Kiss Me Quick, And Then Keep Doing It
First, I’m going to go over a list of don’ts. Shocking as it is, I have experienced all of these with men over 30. I am submitting this list as a public service.
What Absolutely NOT to do:
Tip 1: Slobber. Always Something There To Remind Me
Make sure to cover the whole bottom half of the girl’s face with an even layer of your spit. Imagine a dotted line from ear to ear, across her nose, then reaching down to her chin, and try to cover that whole area. Hormones are tricky things, and you don’t want to walk away from this adventure without her being able to smell your lunch on her upper lip.
Tip 2: Don’t forget to cover every tiny detail of the mouth with your tongue! Ever!
Nobody wants to think about the worst case scenario, but a real modern lothario is going to have to accept the possibility that some of his conquests may go missing or die. How can you help? Well, think of every kissing session as an opportunity to take in information. If you’ve spent some time getting hot and heavy and you could not assist the police in making a detailed plaster cast of the inside of “the victim’s” mouth, you’ve wasted everyone’s time. Touch every tooth with your tongue. Now, do it again. Make notes. Try to see how far you can get it down her throat.
Tip 3: Strangle Hold Hands
It’s well known that there’s nothing that makes a girl feel safer and more cared for than when someone, preferably James Franco, softly caresses her cheek, then gently cradles her face in his hands to kiss her. Now, imagine how much better she’d feel if imaginary James Franco had his hands loosely but solidly around her throat!
Tip 4: Hickeys
Hickeys serve a lot of purposes. For one, they are marking your territory, like a dog pissing on a tree. For second, if you are judicious about the size and location of your hickeys, they can protect your property because you’ve marked a pretty girl in a hideous manner. If you are dating a particularly naive girl, she may form the impression that you are a sexy vampire, a la “Edward.” How exciting for everyone! I once saw a Dunkin’ Donuts employee in Plano, TX who was wearing a temporary turtleneck of hickeys, covering him from his jawline down into his uniform, and although it was nauseating, I thought, “Well, at least somebody loves him.” It may have been a series of unfortunate birthmarks. What am I, a scientist?
NOW Here’s How to ABSOLUTELY Freshen Up KISSING:
The lips are the most publicly available erogenous zone. Kissing involves all the senses, we’re communicating by touch and smell, and even with pheromones, those weird, invisible strings that draw us together. Kissing is a kind of magic, and it doesn’t get enough attention.
Mirror Man:
Kissing is something that two people do together, so try not to be too dominant or submissive. It’s a give-and-take, so feel where your partner is and try to match it.
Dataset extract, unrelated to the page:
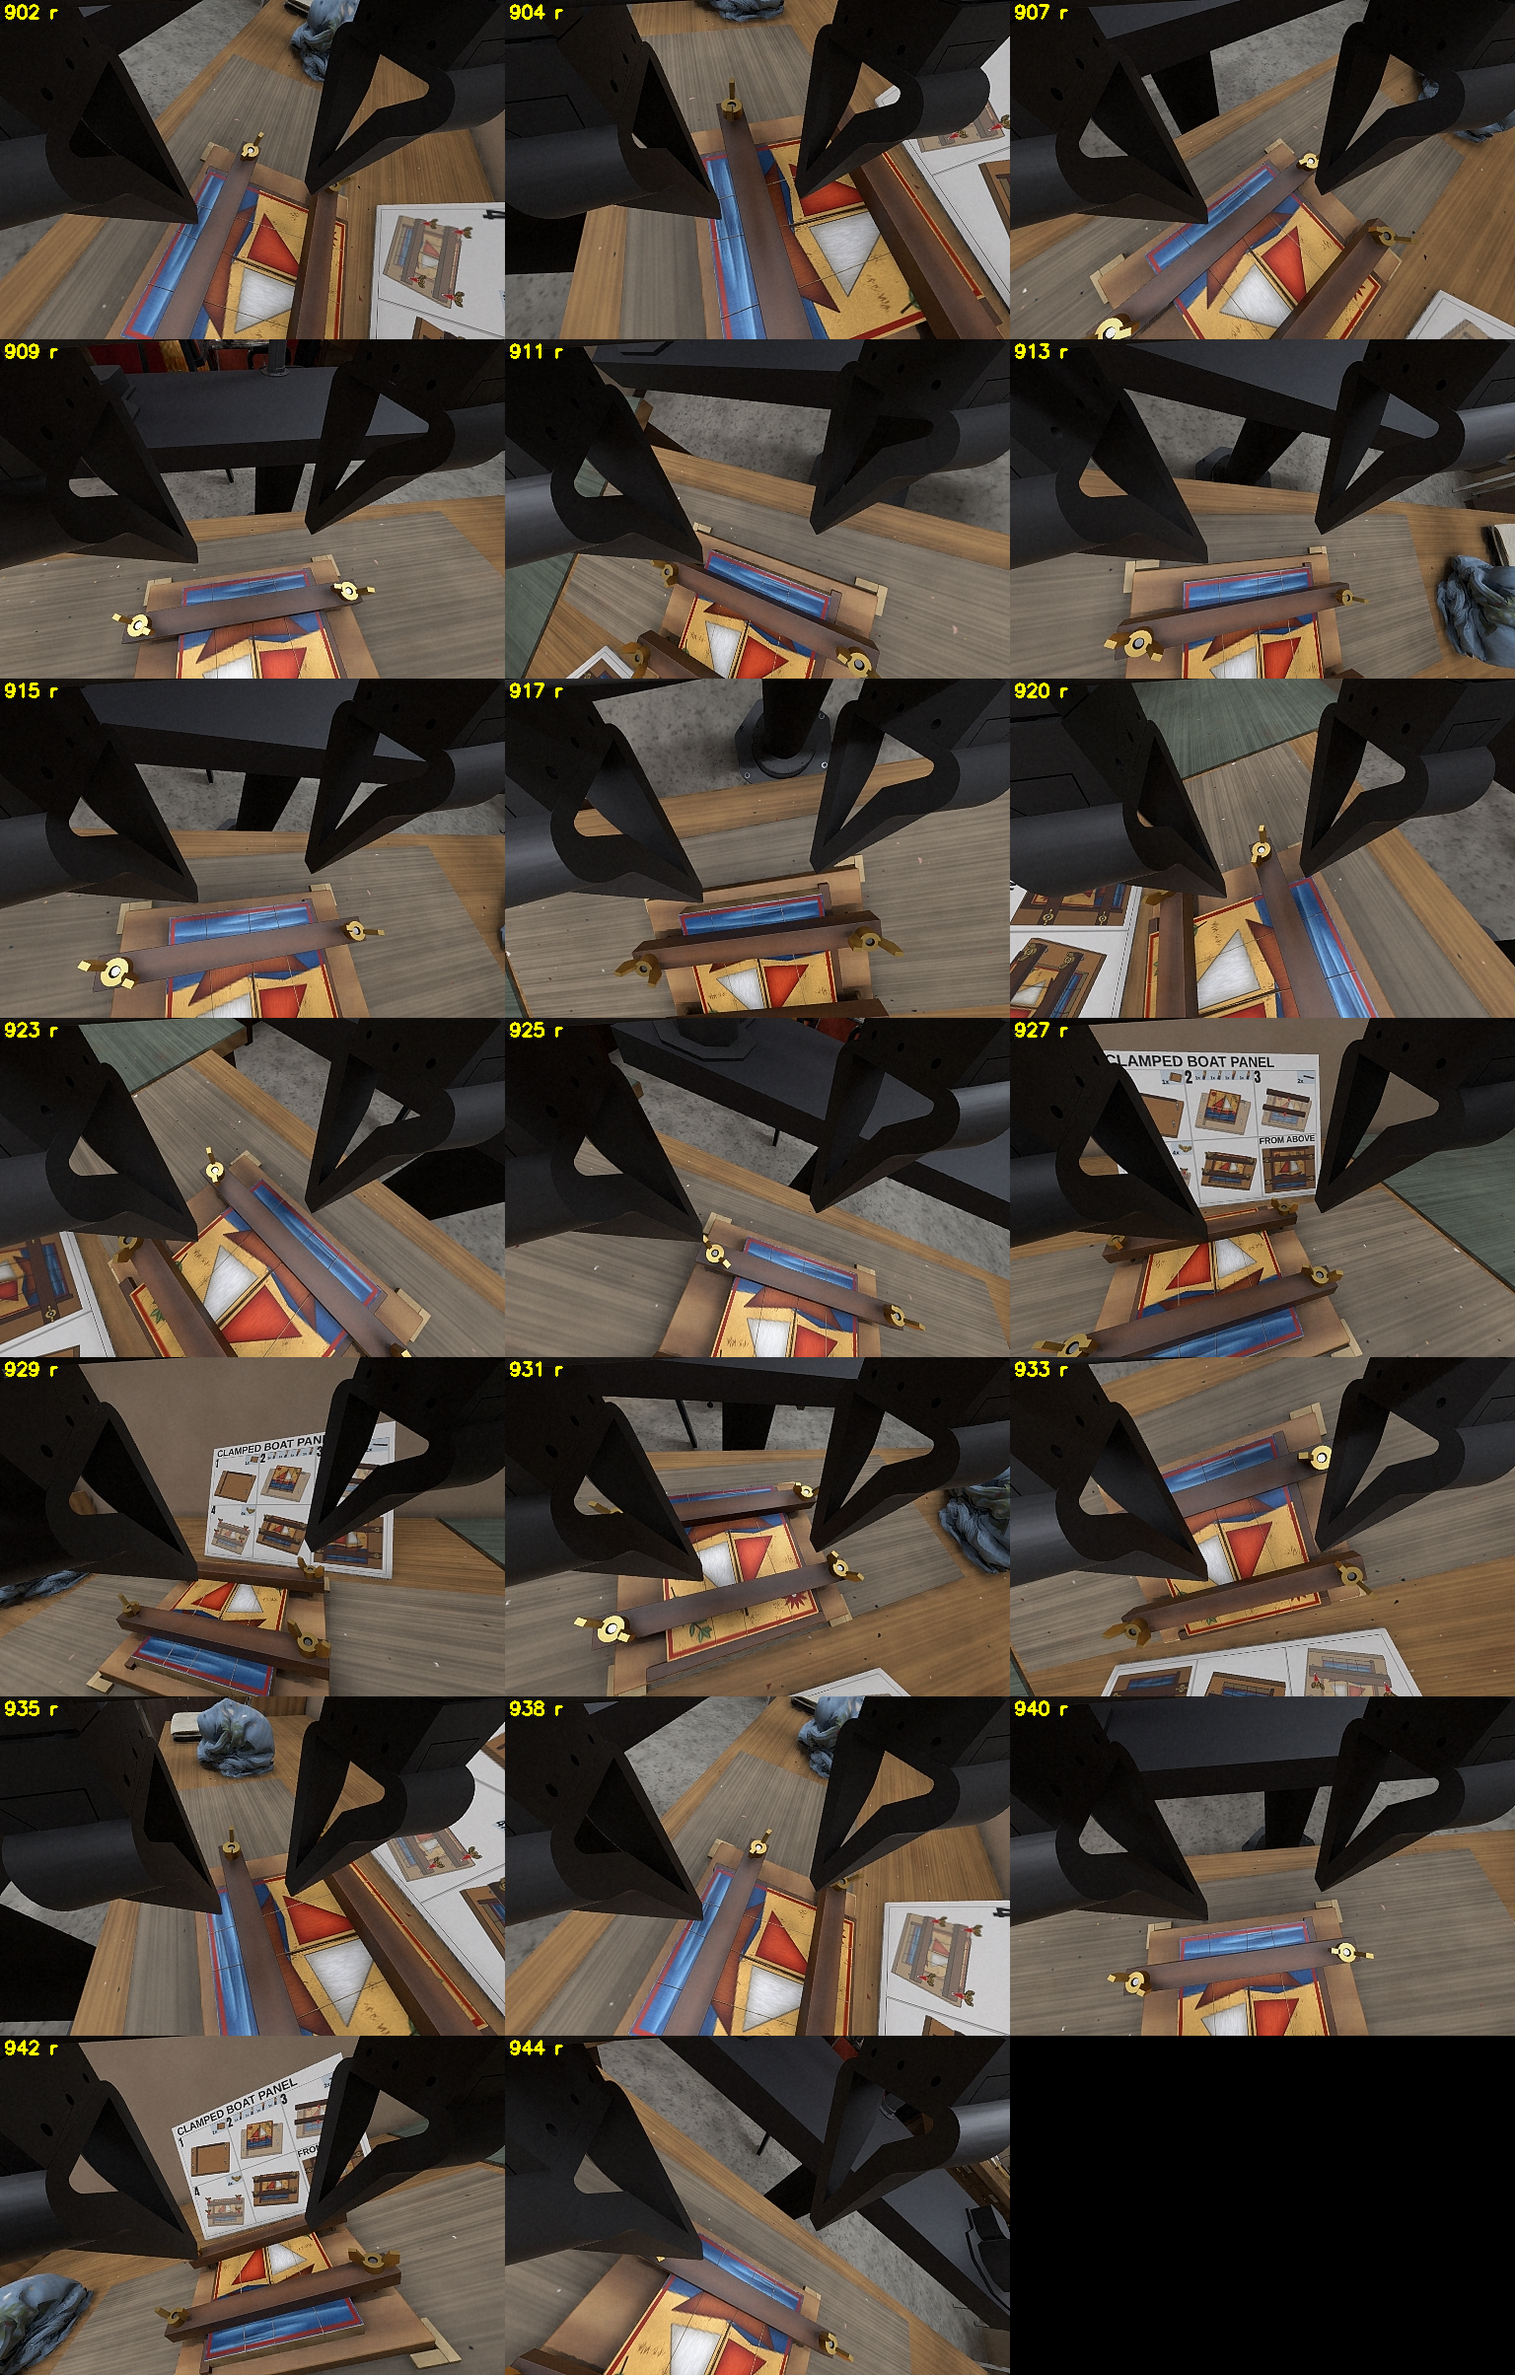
Mirror their pressure, rhythm, and frequency.
Change it Up:
Build up to crescendos, adding pressure and urgency, then take it slow and gentle. Remember that closed-mouth kisses can be both incredibly tender and sensual, mix them in with, as we used to say, “Frenching”. Make variations in your method until your partner thinks you’ve been kissing other people, and then say no, Virginia told me to do it, and then they’ll say who the hell is that? Now you’re fighting, and we all know how erotic that can be!
Take Your Time:
Too often as adults, kissing is given a short shrift as we gallop towards intercourse, but we forget what an important part of foreplay it is. Remember when you were a teenager, and you’d kiss until your mouth was chapped and your eyes were out of focus, just making out in a dark corner until an authority figure found you? Remember how fun that was? Let your partner know you’re going to stop at first base for fifteen or twenty minutes before you continue with more foreplay. Set a timer on your phone. It won’t get boring, it’ll just make you more excited to hit the bedroom!